How Do Deepfakes Move? Motion Magnification for Deepfake Source Detection
This addresses the challenge of deepfake detection for security and media integrity, offering a method that is incremental by combining deep and traditional motion magnification techniques.
The paper tackled the problem of detecting deepfake videos and identifying their source generators by analyzing subtle motion differences, achieving video source detection accuracies of 97.17% and 94.03% on two datasets.
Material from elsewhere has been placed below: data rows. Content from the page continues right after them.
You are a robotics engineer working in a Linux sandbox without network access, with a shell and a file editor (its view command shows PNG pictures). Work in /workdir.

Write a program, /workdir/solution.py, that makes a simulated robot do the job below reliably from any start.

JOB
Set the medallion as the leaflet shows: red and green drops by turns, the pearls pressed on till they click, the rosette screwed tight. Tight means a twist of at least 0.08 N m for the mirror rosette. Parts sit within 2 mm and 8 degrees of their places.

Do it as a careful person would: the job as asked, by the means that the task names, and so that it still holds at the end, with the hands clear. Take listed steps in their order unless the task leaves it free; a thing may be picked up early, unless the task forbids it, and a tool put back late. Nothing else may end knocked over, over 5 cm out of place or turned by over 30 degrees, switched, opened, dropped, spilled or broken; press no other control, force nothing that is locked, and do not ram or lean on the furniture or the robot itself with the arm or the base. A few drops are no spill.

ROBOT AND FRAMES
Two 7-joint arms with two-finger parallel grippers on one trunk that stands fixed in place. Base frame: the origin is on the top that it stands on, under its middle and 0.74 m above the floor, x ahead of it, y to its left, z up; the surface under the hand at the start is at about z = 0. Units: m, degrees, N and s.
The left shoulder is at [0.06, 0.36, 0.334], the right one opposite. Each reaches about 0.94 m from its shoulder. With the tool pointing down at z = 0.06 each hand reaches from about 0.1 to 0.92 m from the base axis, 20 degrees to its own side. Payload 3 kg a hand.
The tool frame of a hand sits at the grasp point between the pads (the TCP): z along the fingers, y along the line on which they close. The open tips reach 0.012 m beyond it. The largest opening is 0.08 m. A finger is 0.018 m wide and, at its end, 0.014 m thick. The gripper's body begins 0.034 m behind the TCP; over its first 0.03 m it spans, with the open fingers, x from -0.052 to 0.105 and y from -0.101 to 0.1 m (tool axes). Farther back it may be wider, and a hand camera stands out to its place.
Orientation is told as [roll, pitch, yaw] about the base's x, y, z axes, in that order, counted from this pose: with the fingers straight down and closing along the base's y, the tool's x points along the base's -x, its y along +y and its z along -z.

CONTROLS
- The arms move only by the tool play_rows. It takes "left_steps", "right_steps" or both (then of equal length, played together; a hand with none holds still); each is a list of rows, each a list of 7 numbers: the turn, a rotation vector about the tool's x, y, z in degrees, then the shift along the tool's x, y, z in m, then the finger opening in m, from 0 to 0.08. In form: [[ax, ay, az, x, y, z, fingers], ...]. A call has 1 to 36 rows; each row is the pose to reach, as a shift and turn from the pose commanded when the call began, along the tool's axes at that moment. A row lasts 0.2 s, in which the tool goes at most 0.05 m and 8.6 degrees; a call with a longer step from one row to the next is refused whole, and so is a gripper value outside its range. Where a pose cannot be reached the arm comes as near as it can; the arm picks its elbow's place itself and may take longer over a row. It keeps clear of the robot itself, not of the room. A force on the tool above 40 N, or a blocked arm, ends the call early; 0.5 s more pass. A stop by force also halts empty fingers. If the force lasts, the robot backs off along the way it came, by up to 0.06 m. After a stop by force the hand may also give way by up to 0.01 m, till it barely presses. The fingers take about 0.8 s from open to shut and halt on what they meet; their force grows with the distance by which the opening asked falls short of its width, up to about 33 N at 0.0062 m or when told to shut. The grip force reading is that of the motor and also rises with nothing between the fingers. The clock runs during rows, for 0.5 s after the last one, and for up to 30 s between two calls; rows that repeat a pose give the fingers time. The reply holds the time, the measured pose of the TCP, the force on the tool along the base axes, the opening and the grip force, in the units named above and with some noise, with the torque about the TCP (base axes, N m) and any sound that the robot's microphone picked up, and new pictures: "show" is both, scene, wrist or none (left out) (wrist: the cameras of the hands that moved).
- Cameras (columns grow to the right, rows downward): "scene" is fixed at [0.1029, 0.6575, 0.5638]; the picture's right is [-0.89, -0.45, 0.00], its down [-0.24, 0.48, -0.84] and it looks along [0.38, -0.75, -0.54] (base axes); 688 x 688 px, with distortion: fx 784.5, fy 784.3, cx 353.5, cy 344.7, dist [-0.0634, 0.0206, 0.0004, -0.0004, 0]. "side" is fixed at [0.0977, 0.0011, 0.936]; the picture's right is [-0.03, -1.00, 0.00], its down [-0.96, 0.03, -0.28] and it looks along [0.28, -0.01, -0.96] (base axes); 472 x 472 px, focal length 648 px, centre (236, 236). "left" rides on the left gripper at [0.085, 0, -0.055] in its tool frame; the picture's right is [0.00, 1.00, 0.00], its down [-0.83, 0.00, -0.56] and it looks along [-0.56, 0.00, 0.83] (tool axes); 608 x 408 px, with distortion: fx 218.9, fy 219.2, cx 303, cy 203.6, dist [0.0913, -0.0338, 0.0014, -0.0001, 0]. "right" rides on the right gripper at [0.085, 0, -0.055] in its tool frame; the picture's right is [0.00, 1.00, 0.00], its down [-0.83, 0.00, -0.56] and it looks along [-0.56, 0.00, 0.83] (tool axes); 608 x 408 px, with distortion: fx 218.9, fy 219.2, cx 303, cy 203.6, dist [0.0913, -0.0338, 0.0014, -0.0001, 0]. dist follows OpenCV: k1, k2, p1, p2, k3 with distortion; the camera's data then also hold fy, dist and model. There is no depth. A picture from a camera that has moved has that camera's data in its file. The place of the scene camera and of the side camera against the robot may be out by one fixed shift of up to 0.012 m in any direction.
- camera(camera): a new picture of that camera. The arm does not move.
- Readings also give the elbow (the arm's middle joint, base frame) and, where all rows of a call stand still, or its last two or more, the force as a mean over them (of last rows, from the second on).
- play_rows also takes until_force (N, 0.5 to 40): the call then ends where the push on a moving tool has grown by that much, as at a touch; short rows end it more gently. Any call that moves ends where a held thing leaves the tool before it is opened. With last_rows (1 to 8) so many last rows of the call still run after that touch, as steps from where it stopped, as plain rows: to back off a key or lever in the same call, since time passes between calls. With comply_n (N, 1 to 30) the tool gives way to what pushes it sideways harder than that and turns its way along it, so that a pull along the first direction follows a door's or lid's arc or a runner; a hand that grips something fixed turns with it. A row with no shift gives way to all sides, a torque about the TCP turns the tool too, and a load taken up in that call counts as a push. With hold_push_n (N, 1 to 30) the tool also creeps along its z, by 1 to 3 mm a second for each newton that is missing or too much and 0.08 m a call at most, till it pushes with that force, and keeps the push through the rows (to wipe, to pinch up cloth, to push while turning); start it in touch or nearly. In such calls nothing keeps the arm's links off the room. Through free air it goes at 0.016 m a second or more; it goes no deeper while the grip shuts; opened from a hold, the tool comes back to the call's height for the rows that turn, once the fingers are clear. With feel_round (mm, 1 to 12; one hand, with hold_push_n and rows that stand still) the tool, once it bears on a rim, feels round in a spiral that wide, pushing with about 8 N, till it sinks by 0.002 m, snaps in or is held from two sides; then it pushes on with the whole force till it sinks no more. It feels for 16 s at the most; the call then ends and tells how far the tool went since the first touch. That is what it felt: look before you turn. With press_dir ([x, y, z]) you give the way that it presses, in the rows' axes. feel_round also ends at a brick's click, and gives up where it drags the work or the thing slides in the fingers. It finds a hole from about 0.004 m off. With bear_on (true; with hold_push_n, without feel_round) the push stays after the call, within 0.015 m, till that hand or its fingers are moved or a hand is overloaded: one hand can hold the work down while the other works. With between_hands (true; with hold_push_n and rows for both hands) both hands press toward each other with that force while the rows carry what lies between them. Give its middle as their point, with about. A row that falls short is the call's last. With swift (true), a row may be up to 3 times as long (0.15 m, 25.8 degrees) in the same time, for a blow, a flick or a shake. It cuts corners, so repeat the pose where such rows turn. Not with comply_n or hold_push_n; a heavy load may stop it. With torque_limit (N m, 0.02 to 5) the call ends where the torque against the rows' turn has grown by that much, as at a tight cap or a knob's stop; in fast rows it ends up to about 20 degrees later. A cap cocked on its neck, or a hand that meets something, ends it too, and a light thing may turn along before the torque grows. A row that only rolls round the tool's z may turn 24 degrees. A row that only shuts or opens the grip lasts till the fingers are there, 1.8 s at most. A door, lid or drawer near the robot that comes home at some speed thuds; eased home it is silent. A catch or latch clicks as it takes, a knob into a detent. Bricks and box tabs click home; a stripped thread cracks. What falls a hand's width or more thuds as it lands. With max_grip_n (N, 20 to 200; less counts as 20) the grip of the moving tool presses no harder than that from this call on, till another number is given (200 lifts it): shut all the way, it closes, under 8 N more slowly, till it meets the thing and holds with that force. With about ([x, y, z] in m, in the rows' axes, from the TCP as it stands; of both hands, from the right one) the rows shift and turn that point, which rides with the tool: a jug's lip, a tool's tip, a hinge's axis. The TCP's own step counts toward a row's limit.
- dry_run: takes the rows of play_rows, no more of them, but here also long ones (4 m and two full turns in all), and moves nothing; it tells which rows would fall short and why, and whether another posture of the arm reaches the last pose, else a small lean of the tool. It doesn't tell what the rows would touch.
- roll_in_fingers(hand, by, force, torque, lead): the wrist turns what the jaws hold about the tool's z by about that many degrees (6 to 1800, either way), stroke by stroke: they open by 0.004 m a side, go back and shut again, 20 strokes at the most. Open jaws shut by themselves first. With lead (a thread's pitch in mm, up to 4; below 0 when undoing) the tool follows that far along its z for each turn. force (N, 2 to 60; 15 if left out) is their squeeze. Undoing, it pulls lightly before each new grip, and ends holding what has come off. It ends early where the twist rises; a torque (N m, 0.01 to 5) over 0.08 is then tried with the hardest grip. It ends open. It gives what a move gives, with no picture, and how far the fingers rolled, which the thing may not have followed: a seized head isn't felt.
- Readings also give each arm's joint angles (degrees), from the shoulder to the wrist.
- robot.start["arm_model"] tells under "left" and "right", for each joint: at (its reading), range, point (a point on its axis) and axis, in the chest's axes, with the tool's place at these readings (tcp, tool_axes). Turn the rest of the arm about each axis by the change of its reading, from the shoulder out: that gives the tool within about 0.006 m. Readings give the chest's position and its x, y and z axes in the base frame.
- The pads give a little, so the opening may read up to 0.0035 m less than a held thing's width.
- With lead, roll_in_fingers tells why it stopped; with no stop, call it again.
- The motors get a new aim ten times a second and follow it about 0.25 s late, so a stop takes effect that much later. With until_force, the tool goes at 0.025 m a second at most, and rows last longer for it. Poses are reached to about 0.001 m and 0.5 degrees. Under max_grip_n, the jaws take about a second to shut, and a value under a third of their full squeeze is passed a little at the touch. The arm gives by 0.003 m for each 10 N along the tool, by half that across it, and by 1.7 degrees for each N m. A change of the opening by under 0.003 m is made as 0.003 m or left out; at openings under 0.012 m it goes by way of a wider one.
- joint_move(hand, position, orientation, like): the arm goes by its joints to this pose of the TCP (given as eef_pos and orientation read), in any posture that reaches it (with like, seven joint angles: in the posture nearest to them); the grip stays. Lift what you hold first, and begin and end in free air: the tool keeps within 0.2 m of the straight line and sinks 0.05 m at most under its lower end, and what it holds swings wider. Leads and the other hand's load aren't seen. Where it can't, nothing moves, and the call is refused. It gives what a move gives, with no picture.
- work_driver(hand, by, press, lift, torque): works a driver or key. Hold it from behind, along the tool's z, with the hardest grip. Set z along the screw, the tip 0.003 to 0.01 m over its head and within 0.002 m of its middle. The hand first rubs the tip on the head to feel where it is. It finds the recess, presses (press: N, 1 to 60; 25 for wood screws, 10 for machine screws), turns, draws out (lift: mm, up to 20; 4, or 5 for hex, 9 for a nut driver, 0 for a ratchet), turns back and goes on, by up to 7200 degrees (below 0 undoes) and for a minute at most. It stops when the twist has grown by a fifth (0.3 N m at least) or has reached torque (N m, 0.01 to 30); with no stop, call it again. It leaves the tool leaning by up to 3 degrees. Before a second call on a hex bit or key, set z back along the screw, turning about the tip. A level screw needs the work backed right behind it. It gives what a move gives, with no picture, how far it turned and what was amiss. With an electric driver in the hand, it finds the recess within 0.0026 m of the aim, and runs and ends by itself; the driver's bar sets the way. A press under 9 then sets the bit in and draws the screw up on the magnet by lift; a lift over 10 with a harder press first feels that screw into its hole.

With the proliferation of deep generative models, deepfakes are improving in quality and quantity everyday. However, there are subtle authenticity signals in pristine videos, not replicated by SOTA GANs. We contrast the movement in deepfakes and authentic videos by motion magnification towards building a generalized deepfake source detector. The sub-muscular motion in faces has different interpretations per different generative models which is reflected in their generative residue. Our approach exploits the difference between real motion and the amplified GAN fingerprints, by combining deep and traditional motion magnification, to detect whether a video is fake and its source generator if so. Evaluating our approach on two multi-source datasets, we obtain 97.17% and 94.03% for video source detection. We compare against the prior deepfake source detector and other complex architectures. We also analyze the importance of magnification amount, phase extraction window, backbone network architecture, sample counts, and sample lengths. Finally, we report our results for different skin tones to assess the bias.